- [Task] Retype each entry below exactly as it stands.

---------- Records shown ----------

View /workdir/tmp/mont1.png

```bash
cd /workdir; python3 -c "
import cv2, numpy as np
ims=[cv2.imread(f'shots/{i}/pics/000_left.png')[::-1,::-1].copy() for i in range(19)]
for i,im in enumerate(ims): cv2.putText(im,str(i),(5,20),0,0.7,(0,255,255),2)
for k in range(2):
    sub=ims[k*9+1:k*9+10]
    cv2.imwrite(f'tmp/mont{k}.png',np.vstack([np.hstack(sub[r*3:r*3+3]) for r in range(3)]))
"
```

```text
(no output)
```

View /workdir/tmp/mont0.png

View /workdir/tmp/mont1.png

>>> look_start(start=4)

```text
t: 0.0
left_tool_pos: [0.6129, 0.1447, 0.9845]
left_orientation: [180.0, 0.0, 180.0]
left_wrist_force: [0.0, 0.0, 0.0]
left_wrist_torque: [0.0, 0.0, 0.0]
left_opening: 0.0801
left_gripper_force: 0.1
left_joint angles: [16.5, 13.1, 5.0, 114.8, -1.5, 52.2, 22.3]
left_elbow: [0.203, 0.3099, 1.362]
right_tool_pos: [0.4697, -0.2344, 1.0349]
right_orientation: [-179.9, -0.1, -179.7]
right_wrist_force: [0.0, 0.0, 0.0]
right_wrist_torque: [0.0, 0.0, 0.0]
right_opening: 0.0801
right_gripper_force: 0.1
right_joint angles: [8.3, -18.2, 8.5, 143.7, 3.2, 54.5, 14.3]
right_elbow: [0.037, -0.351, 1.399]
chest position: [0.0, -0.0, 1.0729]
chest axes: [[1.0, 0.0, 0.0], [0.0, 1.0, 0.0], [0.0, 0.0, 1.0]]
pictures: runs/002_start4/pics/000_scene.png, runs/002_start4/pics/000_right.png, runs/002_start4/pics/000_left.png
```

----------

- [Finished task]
View /workdir/tmp/mont1.png

```bash
cd /workdir; python3 -c "
import cv2, numpy as np
ims=[cv2.imread(f'shots/{i}/pics/000_left.png')[::-1,::-1].copy() for i in range(19)]
for i,im in enumerate(ims): cv2.putText(im,str(i),(5,20),0,0.7,(0,255,255),2)
for k in range(2):
    sub=ims[k*9+1:k*9+10]
    cv2.imwrite(f'tmp/mont{k}.png',np.vstack([np.hstack(sub[r*3:r*3+3]) for r in range(3)]))
"
```

```text
(no output)
```

View /workdir/tmp/mont0.png

View /workdir/tmp/mont1.png

>>> look_start(start=4)

```text
t: 0.0
left_tool_pos: [0.6129, 0.1447, 0.9845]
left_orientation: [180.0, 0.0, 180.0]
left_wrist_force: [0.0, 0.0, 0.0]
left_wrist_torque: [0.0, 0.0, 0.0]
left_opening: 0.0801
left_gripper_force: 0.1
left_joint angles: [16.5, 13.1, 5.0, 114.8, -1.5, 52.2, 22.3]
left_elbow: [0.203, 0.3099, 1.362]
right_tool_pos: [0.4697, -0.2344, 1.0349]
right_orientation: [-179.9, -0.1, -179.7]
right_wrist_force: [0.0, 0.0, 0.0]
right_wrist_torque: [0.0, 0.0, 0.0]
right_opening: 0.0801
right_gripper_force: 0.1
right_joint angles: [8.3, -18.2, 8.5, 143.7, 3.2, 54.5, 14.3]
right_elbow: [0.037, -0.351, 1.399]
chest position: [0.0, -0.0, 1.0729]
chest axes: [[1.0, 0.0, 0.0], [0.0, 1.0, 0.0], [0.0, 0.0, 1.0]]
pictures: runs/002_start4/pics/000_scene.png, runs/002_start4/pics/000_right.png, runs/002_start4/pics/000_left.png
```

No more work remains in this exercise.